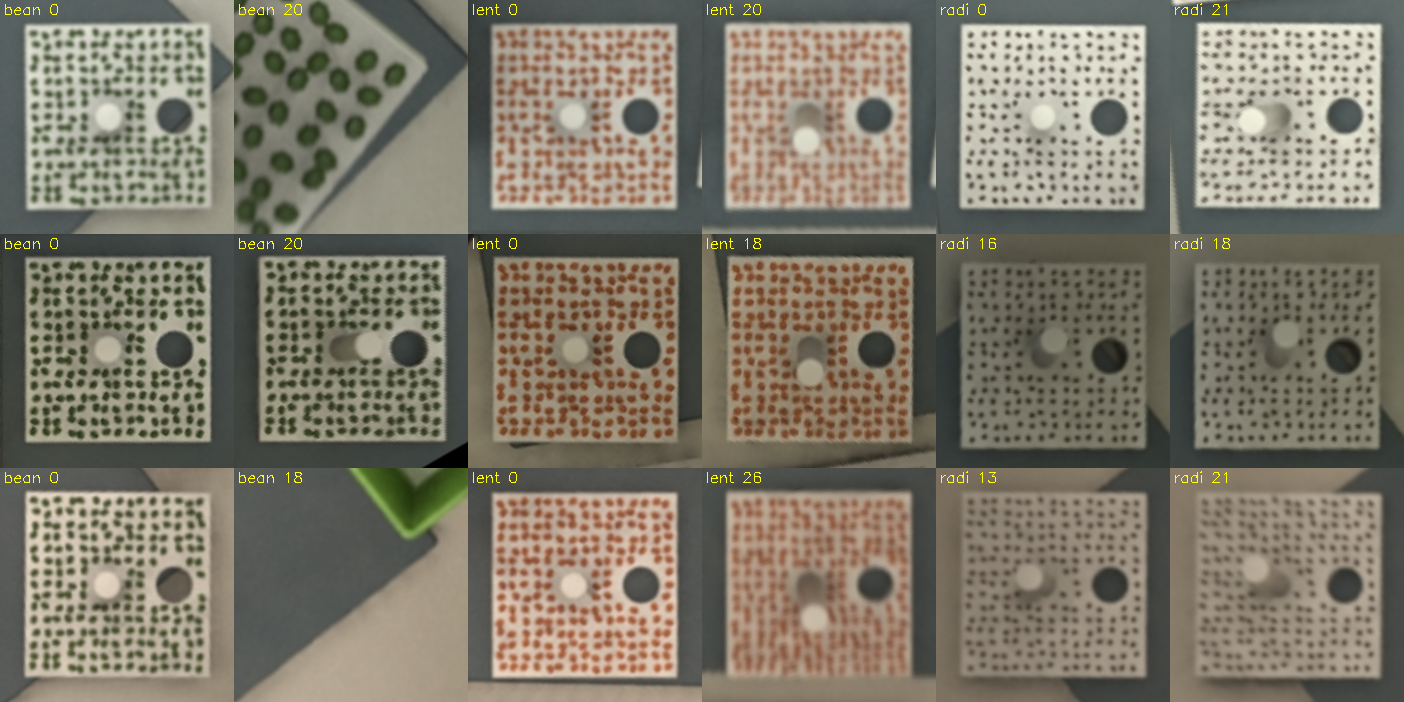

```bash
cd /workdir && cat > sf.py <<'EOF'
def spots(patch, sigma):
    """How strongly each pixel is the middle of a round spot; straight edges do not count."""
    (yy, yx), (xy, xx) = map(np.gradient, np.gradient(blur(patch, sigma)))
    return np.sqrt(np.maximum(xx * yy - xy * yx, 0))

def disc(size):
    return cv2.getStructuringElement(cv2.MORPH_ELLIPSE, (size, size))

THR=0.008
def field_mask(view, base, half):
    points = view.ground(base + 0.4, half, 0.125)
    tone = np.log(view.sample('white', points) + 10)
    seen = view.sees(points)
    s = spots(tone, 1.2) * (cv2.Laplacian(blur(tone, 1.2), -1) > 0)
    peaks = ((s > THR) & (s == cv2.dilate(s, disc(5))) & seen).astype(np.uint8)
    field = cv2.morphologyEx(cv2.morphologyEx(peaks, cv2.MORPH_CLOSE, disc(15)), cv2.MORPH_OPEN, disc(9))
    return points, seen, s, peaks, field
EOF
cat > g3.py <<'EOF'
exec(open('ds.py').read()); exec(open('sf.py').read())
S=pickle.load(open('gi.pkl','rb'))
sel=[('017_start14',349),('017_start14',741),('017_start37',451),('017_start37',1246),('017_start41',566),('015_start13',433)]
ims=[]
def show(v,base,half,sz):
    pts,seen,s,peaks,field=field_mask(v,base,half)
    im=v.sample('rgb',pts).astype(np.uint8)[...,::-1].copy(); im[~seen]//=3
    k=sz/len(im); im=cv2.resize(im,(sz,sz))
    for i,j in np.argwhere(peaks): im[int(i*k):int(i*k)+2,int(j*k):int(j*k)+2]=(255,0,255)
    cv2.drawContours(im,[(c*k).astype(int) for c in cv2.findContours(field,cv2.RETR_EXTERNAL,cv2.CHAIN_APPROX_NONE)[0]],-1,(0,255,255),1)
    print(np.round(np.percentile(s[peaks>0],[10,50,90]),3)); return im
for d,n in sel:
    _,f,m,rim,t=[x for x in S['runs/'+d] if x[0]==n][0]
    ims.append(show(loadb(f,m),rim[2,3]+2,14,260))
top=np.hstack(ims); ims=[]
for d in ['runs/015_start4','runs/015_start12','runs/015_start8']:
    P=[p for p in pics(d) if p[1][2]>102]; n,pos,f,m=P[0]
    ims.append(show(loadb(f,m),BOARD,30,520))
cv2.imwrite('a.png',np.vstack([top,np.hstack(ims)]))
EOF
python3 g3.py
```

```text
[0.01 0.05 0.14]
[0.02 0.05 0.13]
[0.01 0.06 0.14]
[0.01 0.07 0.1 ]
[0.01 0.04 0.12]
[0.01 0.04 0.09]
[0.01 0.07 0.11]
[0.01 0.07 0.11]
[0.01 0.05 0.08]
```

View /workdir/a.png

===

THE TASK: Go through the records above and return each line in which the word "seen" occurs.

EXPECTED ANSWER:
    seen = view.sees(points)
    peaks = ((s > THR) & (s == cv2.dilate(s, disc(5))) & seen).astype(np.uint8)
    return points, seen, s, peaks, field
    pts,seen,s,peaks,field=field_mask(v,base,half)
    im=v.sample('rgb',pts).astype(np.uint8)[...,::-1].copy(); im[~seen]//=3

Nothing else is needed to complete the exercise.